The pollen of A. mutata is echinate (spiny) and ~15 μm in diameter, slightly larger than that of A. acuminatissima (~10–12.5 μm; Ulrich et al. 2012). This echinate structure contrasts with the smooth (psilate), inaperturate pollen found in other Schismatoglottideae (Thanikaimoni 1969; Grayum 1992; Hesse 2005; Ulrich et al. 2012; Low et al. 2016; Low and Wong 2022).

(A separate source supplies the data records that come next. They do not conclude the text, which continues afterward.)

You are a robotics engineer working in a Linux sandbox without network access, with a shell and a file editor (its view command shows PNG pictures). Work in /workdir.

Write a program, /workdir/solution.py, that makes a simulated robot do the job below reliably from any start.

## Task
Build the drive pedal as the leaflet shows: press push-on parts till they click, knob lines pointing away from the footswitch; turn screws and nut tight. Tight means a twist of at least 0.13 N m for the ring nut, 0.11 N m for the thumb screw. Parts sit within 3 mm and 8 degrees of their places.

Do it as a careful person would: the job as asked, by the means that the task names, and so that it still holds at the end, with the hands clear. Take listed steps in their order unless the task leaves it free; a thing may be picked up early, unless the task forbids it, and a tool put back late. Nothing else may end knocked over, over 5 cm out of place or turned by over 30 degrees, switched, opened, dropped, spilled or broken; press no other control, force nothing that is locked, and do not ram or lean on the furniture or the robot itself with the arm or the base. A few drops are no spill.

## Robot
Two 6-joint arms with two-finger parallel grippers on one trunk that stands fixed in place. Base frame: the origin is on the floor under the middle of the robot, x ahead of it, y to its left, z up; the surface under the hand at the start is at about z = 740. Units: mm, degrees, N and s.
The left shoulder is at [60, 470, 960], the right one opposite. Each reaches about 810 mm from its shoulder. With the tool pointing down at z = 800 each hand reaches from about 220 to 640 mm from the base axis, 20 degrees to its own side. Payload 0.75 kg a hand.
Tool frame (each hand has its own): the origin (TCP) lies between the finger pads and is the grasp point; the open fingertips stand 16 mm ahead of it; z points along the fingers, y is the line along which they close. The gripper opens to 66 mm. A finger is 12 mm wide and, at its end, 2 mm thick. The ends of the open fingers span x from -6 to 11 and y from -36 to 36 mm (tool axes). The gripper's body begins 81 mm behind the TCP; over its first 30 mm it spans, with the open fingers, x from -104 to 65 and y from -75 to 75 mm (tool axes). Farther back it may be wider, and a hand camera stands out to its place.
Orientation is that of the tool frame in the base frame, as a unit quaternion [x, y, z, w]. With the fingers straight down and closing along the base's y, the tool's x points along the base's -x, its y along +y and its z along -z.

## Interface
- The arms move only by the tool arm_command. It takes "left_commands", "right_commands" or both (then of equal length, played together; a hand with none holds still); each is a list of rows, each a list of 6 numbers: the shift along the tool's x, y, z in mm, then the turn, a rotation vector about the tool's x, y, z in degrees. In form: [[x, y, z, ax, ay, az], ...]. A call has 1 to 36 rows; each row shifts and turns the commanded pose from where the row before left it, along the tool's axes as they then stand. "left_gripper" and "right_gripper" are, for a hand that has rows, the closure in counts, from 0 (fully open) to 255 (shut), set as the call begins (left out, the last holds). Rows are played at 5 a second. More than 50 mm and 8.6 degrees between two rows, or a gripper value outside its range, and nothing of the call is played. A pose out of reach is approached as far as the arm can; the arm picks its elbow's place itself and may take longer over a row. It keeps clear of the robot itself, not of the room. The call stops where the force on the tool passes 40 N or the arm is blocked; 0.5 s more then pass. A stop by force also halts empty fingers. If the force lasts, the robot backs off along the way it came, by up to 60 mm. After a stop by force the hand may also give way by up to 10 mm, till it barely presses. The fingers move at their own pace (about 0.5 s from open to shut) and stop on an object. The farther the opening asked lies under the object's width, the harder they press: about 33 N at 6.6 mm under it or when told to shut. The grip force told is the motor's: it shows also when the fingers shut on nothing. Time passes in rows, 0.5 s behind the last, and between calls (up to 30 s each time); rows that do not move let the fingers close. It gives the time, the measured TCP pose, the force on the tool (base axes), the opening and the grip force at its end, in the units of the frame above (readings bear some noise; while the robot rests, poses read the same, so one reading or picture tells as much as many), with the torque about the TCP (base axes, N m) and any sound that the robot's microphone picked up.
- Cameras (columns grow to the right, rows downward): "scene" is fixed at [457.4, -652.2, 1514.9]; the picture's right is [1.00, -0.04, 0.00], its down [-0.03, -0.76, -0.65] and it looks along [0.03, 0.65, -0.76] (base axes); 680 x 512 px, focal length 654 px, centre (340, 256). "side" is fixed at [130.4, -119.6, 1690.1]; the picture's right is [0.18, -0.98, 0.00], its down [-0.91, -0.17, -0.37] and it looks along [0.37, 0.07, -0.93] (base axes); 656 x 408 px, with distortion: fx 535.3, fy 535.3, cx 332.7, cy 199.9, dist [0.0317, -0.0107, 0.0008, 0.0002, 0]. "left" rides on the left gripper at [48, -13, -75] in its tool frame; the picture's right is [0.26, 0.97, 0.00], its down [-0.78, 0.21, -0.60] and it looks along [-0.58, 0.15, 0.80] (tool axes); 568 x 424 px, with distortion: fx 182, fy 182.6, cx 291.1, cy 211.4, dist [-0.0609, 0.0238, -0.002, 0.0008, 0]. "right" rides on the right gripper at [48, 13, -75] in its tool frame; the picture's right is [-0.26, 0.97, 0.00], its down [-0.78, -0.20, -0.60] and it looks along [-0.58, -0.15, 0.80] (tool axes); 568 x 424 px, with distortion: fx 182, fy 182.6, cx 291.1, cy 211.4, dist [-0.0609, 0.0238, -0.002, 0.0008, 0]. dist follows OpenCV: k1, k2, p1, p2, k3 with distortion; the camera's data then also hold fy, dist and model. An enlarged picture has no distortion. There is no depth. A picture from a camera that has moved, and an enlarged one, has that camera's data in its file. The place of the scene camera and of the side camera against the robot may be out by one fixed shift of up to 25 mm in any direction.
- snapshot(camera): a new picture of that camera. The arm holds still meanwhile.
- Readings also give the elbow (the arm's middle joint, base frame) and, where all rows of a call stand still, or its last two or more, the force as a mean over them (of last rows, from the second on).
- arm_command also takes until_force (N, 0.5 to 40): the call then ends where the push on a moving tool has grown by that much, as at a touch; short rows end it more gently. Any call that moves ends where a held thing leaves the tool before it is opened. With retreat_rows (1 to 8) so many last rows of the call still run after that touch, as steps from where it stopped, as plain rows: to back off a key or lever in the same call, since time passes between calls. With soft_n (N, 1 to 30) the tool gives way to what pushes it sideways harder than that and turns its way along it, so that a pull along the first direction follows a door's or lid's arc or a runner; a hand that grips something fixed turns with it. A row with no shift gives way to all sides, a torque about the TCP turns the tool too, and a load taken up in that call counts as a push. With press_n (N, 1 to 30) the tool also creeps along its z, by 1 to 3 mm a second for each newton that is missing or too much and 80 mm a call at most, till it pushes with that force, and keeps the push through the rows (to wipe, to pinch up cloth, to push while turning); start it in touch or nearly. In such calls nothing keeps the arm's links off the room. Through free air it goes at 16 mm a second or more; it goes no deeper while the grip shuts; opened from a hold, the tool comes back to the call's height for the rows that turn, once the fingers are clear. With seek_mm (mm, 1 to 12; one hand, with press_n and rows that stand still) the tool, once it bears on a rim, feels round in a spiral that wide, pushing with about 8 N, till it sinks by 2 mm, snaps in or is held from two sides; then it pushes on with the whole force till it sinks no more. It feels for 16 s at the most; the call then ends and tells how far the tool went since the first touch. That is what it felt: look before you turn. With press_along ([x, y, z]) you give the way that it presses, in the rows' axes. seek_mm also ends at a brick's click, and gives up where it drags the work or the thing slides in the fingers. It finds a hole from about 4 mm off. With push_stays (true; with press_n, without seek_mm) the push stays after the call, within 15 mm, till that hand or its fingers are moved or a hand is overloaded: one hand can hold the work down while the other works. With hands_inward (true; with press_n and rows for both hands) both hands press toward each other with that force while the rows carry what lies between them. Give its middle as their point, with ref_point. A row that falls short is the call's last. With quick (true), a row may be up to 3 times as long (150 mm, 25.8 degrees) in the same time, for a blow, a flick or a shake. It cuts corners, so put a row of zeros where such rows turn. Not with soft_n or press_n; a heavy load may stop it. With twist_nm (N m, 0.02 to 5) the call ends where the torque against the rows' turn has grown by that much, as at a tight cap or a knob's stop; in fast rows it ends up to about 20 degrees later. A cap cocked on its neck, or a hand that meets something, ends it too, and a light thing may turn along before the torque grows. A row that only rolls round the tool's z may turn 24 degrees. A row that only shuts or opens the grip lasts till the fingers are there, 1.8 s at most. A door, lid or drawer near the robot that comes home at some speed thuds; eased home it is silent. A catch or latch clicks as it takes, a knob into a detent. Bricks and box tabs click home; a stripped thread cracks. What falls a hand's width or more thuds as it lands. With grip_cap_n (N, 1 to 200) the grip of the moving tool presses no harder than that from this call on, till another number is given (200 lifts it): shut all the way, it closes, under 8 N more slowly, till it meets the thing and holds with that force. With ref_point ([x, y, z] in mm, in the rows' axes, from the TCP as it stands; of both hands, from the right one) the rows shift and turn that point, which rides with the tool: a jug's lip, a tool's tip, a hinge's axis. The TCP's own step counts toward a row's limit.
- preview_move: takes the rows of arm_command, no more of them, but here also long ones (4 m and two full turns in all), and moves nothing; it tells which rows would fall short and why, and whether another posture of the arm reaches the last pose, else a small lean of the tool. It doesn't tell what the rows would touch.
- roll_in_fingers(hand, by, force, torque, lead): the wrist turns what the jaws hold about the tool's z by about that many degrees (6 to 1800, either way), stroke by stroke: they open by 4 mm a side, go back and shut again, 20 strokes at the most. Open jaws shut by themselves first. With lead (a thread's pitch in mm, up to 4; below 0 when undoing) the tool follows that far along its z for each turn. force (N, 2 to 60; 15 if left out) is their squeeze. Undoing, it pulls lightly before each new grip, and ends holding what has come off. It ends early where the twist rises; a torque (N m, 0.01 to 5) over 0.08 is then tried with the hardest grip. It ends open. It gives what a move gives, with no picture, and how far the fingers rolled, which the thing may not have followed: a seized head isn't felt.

Pollen traits are often linked with pollination systems and pollinator types (Sannier et al. 2009). Spinose pollen in Apoballis is frequently linked to fly pollination (Grayum 1992). SEM confirmed that Colocasiomyia flies carried pollen during staminate anthesis, with pollen grains found on multiple body parts and no other pollen types detected. Distribution appeared incidental rather than targeted, with spines aiding attachment, supporting the interpretation of Colocasiomyia as specialised but opportunistic pollen carriers.